Getting right to the point, the Court opens with ...
"The Defendants' motion to dismiss the Plaintiffs' 5th and 6th causes of action based in the application of General Business Laut 349 is granted." One could wonder if the court was sensing a general trend in the legal merits of the lawsuit as it picked up dismissal momentum.
“The Plaintiffs' complaint, viewed as a whole, principally alleges that the Defendants breached a contract entered into by the parties that called for the Defendants to erect and complete a home according to the layout and specifications set forth in the parties' contract, and for the Plaintiffs, in tum, to purchase the home and the property. Consequently, the instant action is a private contract action, unique to the parties, that accordingly falls outside the ambit of GBL 349. As such, the Plaintiffs have failed to demonstrate that the Defendants' conduct was consumer-oriented, as opposed to a private conduct, or that the Defendants engaged in a deceptive practice, as opposed to allegedly breaching the terms of the parties' contact. As such,the Defendants' motion to dismiss as to the Plaintiffs' 5th and 6th causes of action is granted pursuant to CPLR 3211 (a)(1) and (7).”

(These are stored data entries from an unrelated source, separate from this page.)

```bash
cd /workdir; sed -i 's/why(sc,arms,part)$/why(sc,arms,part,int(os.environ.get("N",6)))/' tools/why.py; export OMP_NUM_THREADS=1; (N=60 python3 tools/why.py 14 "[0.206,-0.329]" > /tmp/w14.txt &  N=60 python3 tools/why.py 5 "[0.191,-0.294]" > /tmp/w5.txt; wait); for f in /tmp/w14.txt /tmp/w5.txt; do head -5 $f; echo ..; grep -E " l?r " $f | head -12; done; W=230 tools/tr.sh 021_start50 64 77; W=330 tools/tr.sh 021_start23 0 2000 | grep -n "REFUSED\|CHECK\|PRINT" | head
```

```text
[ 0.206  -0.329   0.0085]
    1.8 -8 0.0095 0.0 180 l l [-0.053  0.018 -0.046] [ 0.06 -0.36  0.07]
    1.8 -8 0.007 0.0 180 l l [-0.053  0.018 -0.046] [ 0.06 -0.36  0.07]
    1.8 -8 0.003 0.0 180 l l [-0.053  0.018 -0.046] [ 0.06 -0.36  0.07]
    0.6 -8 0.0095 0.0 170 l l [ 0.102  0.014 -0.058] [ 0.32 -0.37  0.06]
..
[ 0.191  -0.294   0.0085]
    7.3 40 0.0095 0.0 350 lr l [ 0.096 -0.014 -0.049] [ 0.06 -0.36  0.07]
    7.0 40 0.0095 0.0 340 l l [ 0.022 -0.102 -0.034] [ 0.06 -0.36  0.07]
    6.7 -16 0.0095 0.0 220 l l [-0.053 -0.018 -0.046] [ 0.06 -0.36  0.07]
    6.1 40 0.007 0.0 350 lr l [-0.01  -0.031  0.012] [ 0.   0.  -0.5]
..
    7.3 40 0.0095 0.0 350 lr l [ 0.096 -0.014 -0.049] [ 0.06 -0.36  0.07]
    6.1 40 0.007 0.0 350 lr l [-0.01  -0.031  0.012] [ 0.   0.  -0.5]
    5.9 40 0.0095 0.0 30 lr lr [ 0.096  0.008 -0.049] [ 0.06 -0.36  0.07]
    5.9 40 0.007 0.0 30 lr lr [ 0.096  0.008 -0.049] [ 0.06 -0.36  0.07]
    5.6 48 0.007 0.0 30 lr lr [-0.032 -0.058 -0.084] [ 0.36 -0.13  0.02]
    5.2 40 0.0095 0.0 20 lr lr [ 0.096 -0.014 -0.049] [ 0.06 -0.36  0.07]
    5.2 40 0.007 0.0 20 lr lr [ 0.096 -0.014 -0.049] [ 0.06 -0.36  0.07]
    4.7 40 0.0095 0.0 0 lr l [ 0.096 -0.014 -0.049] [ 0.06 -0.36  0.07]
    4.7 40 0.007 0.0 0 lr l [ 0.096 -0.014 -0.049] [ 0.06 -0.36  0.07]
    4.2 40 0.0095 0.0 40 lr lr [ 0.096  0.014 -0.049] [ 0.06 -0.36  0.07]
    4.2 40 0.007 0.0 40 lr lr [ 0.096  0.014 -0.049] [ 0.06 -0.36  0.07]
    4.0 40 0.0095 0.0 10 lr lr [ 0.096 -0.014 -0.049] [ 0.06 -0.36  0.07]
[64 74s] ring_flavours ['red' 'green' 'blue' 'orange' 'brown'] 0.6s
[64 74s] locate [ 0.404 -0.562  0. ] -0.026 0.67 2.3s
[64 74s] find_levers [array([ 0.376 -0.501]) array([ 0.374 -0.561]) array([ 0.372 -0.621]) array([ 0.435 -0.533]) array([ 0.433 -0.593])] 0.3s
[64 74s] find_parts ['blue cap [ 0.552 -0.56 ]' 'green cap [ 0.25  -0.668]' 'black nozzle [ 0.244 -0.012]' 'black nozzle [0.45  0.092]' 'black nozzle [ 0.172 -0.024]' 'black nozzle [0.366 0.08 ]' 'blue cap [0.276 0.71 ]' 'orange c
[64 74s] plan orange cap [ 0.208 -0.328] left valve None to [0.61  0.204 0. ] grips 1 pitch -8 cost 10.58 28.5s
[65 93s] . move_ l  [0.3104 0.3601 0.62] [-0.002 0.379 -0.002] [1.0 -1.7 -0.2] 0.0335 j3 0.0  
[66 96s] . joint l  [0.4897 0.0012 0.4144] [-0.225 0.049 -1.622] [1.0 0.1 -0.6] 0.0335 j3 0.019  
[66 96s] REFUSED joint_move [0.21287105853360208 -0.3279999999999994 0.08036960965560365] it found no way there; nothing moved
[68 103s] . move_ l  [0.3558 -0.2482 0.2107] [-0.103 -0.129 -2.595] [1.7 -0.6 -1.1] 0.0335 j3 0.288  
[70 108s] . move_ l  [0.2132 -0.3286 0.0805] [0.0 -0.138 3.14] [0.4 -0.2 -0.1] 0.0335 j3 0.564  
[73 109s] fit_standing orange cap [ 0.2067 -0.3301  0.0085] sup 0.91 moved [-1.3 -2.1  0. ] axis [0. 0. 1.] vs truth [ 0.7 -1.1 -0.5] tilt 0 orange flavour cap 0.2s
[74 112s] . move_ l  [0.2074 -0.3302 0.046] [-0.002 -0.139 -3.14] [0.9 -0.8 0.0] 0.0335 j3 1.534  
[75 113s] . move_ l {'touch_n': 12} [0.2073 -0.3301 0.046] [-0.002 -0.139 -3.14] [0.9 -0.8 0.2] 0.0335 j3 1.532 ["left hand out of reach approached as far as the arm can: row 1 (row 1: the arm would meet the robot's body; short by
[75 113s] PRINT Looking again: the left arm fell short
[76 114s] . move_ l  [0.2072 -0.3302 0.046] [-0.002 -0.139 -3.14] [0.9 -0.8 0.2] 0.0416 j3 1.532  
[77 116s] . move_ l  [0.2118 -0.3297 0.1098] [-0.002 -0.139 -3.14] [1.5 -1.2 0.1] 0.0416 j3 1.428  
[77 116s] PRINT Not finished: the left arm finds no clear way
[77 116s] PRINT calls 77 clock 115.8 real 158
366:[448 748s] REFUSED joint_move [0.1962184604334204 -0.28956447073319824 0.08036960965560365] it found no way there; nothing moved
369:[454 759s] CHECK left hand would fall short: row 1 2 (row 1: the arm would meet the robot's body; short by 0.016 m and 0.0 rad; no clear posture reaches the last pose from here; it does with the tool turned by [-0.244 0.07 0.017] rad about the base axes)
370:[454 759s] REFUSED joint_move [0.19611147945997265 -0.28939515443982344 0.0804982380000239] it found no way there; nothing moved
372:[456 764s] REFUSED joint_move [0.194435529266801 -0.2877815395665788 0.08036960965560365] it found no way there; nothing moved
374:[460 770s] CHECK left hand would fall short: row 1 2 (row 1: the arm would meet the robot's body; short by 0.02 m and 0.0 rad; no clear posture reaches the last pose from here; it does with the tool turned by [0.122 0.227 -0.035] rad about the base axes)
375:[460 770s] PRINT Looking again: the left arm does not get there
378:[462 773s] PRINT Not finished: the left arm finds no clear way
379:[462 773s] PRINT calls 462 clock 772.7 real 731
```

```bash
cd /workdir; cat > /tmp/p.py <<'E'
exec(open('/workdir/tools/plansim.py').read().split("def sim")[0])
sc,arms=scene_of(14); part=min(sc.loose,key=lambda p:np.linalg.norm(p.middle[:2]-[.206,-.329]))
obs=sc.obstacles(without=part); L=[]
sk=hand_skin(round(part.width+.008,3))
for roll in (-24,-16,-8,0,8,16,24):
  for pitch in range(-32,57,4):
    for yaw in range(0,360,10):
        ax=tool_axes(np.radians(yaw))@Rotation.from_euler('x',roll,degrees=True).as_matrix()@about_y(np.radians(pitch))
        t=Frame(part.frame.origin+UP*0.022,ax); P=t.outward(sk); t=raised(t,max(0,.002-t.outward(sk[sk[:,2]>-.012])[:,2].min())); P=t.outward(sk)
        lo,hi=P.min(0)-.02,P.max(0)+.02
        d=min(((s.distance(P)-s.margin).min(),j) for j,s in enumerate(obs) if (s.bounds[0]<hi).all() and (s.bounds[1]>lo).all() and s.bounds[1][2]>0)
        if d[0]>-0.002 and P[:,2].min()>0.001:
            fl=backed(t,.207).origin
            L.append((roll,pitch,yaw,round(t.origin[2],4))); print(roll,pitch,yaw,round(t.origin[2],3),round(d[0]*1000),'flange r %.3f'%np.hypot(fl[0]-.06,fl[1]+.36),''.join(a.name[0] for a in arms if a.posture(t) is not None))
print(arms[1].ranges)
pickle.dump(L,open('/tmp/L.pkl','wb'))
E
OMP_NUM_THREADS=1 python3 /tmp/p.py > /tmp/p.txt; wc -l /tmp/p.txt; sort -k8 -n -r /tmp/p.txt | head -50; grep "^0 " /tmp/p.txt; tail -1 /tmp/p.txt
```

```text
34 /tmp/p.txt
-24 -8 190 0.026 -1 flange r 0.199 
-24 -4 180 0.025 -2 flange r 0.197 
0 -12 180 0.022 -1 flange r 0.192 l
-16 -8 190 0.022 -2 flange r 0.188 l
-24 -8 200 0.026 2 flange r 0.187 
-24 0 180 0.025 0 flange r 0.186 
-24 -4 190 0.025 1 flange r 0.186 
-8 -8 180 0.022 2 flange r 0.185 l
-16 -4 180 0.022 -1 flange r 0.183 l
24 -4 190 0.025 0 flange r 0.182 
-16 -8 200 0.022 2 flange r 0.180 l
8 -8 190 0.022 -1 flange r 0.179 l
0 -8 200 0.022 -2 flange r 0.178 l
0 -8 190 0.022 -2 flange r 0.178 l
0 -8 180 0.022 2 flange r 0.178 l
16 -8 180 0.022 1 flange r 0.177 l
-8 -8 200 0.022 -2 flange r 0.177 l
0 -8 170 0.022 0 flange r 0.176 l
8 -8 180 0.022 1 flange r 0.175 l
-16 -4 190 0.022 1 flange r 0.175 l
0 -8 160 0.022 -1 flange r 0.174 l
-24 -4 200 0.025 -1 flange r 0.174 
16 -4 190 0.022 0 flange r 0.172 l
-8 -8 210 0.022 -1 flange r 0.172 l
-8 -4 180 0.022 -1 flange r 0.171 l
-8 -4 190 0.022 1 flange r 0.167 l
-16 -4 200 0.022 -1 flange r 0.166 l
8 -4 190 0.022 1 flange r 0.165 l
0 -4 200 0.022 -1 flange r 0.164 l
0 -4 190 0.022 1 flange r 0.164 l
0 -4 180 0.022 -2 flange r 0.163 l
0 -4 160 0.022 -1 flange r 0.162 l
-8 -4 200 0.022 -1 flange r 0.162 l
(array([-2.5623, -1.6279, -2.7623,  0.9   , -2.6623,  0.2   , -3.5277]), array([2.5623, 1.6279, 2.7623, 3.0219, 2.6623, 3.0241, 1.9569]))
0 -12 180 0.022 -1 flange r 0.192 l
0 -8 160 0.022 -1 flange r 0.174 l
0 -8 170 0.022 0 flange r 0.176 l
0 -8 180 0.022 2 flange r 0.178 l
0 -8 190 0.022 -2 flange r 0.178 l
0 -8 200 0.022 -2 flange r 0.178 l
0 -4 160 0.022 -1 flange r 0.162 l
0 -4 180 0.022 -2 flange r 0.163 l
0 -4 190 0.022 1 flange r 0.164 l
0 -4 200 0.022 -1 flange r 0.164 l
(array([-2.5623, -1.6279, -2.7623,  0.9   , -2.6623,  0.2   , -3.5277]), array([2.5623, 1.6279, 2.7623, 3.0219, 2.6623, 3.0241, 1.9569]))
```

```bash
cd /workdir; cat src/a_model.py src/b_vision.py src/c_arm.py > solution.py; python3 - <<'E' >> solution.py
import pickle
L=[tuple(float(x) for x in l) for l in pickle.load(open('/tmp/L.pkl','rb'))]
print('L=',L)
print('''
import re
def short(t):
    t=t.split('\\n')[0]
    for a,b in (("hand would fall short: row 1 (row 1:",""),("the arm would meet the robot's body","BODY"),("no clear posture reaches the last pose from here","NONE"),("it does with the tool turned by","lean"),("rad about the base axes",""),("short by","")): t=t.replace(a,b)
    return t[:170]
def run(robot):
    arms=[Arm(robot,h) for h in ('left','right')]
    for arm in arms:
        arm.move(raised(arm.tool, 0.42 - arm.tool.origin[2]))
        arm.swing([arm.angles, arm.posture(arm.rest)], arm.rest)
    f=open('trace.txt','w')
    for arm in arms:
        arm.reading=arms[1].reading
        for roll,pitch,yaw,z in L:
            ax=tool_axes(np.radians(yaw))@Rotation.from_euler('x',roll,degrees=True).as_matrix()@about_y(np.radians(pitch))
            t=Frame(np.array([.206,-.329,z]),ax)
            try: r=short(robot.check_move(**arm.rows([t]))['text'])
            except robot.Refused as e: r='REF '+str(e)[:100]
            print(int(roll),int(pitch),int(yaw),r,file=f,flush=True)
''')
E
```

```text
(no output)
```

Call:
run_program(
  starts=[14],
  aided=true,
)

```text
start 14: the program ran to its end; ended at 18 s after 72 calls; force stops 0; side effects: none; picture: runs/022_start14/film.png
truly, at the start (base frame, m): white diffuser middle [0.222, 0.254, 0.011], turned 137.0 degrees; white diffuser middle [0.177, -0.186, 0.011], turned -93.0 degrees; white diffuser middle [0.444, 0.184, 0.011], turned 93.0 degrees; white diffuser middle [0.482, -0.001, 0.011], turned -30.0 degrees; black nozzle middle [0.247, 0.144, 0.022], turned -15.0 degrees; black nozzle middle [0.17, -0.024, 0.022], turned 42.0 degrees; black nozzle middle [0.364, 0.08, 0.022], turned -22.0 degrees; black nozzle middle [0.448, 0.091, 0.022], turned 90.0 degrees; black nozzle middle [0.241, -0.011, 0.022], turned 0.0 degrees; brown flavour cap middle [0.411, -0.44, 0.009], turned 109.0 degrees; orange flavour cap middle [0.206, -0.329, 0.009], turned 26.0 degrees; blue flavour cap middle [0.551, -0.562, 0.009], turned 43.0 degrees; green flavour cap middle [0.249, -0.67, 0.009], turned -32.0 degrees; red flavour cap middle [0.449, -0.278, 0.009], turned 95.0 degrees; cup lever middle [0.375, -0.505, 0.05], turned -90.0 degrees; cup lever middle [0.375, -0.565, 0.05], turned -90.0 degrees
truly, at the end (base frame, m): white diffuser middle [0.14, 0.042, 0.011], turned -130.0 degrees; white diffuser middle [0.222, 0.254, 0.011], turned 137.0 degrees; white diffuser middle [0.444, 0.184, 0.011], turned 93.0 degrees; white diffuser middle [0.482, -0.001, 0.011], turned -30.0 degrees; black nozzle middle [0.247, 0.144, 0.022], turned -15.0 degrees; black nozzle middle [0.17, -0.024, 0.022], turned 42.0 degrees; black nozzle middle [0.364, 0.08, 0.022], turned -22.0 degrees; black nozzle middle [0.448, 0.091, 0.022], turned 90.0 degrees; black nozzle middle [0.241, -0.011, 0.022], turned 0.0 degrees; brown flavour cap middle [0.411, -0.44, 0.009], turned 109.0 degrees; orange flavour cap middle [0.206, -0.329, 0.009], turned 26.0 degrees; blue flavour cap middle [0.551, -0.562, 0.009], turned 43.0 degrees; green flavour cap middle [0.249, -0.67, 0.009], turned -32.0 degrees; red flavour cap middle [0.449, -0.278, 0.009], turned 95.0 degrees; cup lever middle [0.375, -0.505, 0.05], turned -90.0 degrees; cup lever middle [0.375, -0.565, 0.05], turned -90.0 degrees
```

Basically, it seems the theory behind all of this is because Jared Covit feels wronged, the entire world has been wronged - that because he feels my dealings with him (that has netted him $300k+ in paper profit) were mean, that the whole world feels that way - that somehow our dispute between two parties somehow reflects my dealings, period, and that I’m engaged on some sort of day to day fraudulent behavior.
Now, you have to walk a mile in my shoes over the last 25 years and $300m in community investment and untold tens of millions in profits made from reselling my homes to understand the scale of the insult to accuse me of being a fraud, and perpetrating a scheme to harm people I have spent half my life housing and bringing joy to their families, over a cumulative spans 150 years of families living safely in my homes. I'm ok with an honest business dispute. This ain't that. This is a temper tantrum, with defaming characteristics at the heart.
Jared Covit's Frivolous cause of action #3 dismissed...
"The Plaintiffs' third cause of action for unjust enrichment is also dismissed pursuant to CPLR32ll (a)(1)," rules the Court.
An action for unjust enrichment requires the proof "that (l) the other party was enriched, (2) at the plaintiff's expense, and (3) that it is against equity and good conscience to permit the other party to retain what is sought to be recovered."
In one paragraph, the Court dismisses and discards the idea that Jared Covit and Lauren Rich were a victim. The brevity of the dismissal goes to the root of how malicious and frivolous the claim was in the first place. To be the recipient of an asset that grows in value by 50% in 24 months that you were somehow victimized can only be the conclusion of worst type of inward-looking millennial stereotype.
Choose a public venue like the courts to address your problems with a goal to embarrass your building partner, be prepared for a public response. Or as Kathy said, play around, find out.

For discovery and production on the one remaining lame cause of action, we produced all the documents related to building Jared Covit's home. As I was searching and printing, it became self-evident how accommodating we are.
The pile on the right is all the times we said 'yes'. The pile on the left is when we had to audacity to say 'no'.

Impressively, we are now the first result in Jared Covit's online profile, after 36 hours. I don't easily impress myself much anymore, but this one raised my eyebrows.